I am having difficulty getting "removingPercentEncoding" working for an NSString in Cocoa and for String in Swift
For instance I have a text file of strings (one per line) similar to sample below.
"http://www.ebay.com/itm/like/272309198212?lpid=82&chn=ps&ul_ref=http%3A%2F%2Frover.ebay.com%2Frover%2F1%2F711-117182-37290-0%2F2%3Fmtid%3D1588%26kwid%3D1%26crlp%3D110544474129_324272%26itemid%3D272309198212%26targetid..."
My Swift code
let theFile = NSHomeDirectory() + "/urls.txt"
let aString = try String(contentsOfFile:theFile, encoding: String.Encoding.utf8)

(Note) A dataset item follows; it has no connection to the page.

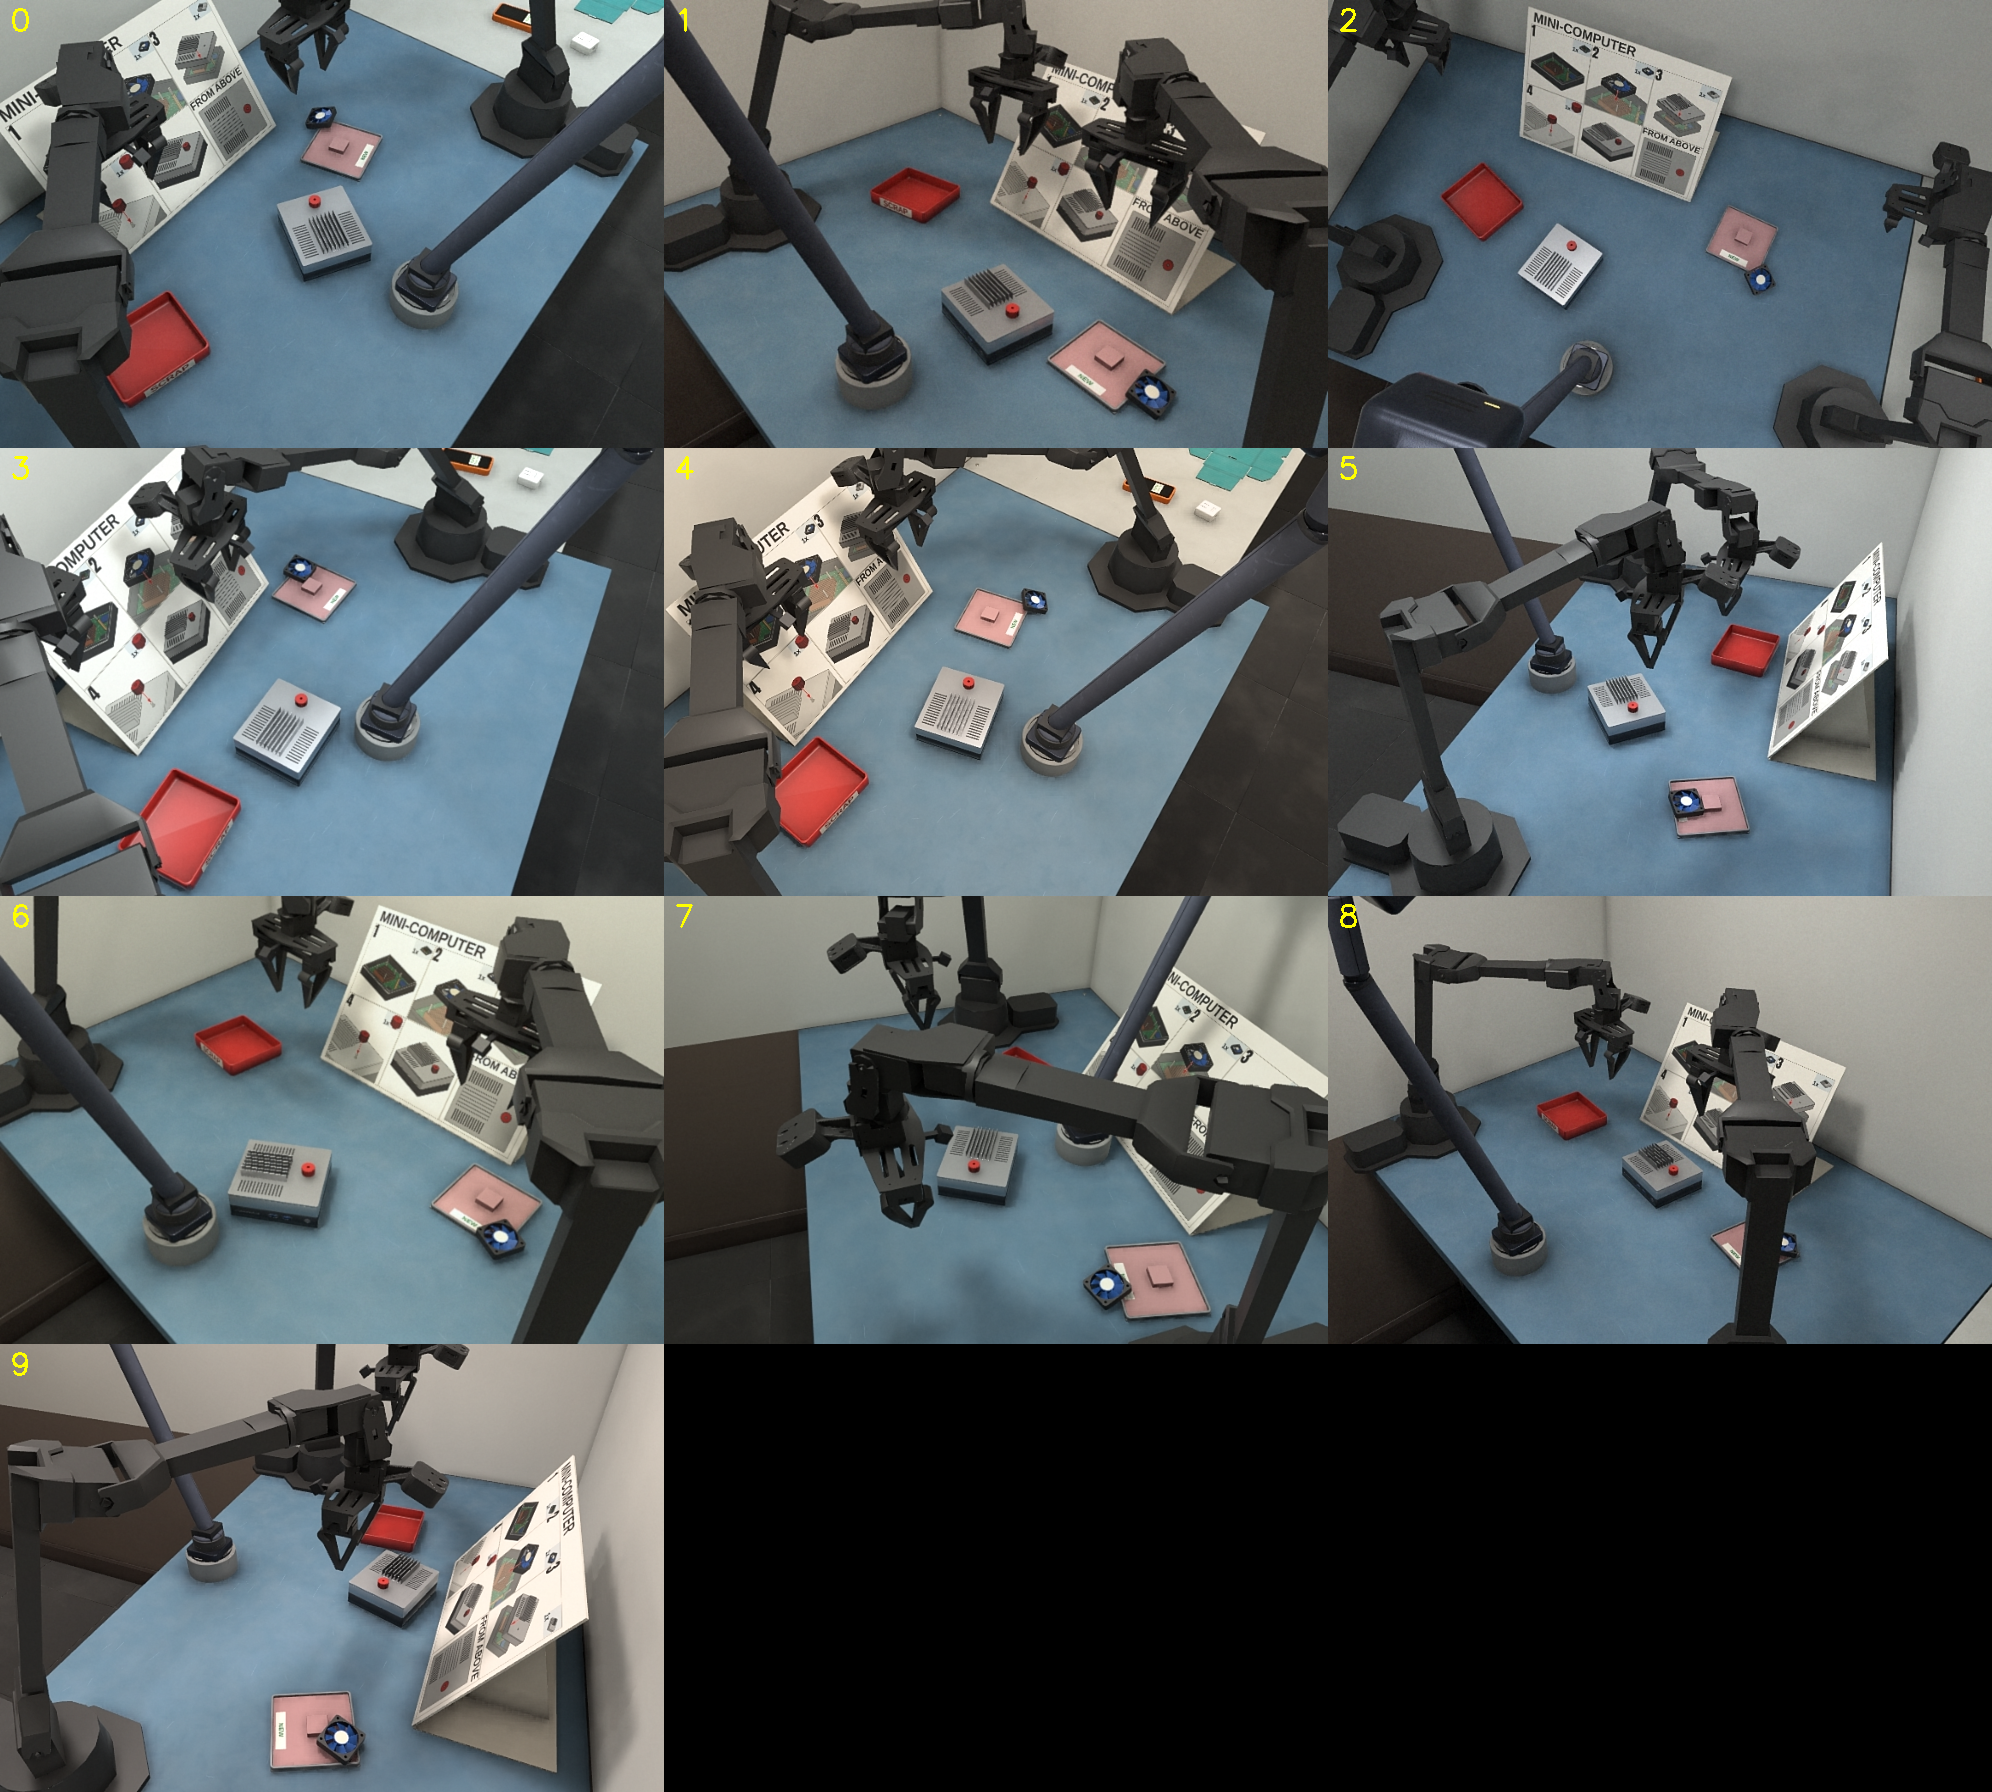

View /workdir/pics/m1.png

let myStrings = aString.components(separatedBy: .newlines)
for theURL in myStrings {
print( (theURL.removingPercentEncoding)!)
}
My Cocoa code
NSUInteger i;
NSString *theFile = [NSString stringWithUTF8String:argv[1]];
NSCharacterSet *newlineCharSet = [NSCharacterSet newlineCharacterSet];
NSString* fileContents = [NSString stringWithContentsOfFile:theFile encoding:NSUTF8StringEncoding error:nil];
NSArray *lines = [fileContents componentsSeparatedByCharactersInSet:newlineCharSet];
for( i=0; i<[lines count]; i++ ) {
NSString *str = [lines objectAtIndex:i];
NSLog(@"%@\n", [str stringByRemovingPercentEncoding]);
}
Both of these example iterate through the lines of the file just fine but will not remove the % encodings. I've tried all the different string encodings with the same negative results:
Now when a do a string assignment like below, it will give the expected results, but not when iterating through a file
NSString *theString = @"http://www.ebay.com/itm/like/272309198212?lpid=82&chn=ps&ul_ref=http%3A%2F%2Frover.ebay.com%2Frover%2F1%2F711-117182-37290-0%2F2%3Fmtid%3D1588%26kwid%3D1%26crlp%3D110544474129_324272%26itemid..."
NSLog(@"%@", [theString stringbyRemovingPercentEncoding]);
I've got the nagging feeling, I'm missing something very simple. Or am I not crazy and this is some kind of bug.
Inspecting my urls.txt file closer I found that the problem is that the percent (%) is itself sometimes being escaped, for example %253F and even a few where it is encoded as %25253F (really weird). The solution was to apply remmovingPercentEncoding 3 times to the string to unwrap the encoded stuff. What is the purpose in such an encoding?
So here is what is working. I suppose you could also do a replaceOccurencesofString: withString a couple times to acheive the same effect.
NSUInteger i;
NSString *theFile = [NSString stringWithUTF8String:argv[1]];
NSCharacterSet *newlineCharSet = [NSCharacterSet newlineCharacterSet];
NSString* fileContents = [NSString stringWithContentsOfFile:theFile encoding:NSUTF8StringEncoding error:nil];
NSArray *lines = [fileContents componentsSeparatedByCharactersInSet:newlineCharSet];
for( i=0; i<[lines count]; i++ ) {
NSString *str = [[lines objectAtIndex:i] stringByRemovingPercentEncoding];
str = [str stringByRemovingPercentEncoding];
NSLog(@"%@\n", [str stringByRemovingPercentEncoding]);
}
Does anyone else have a more elegant solution?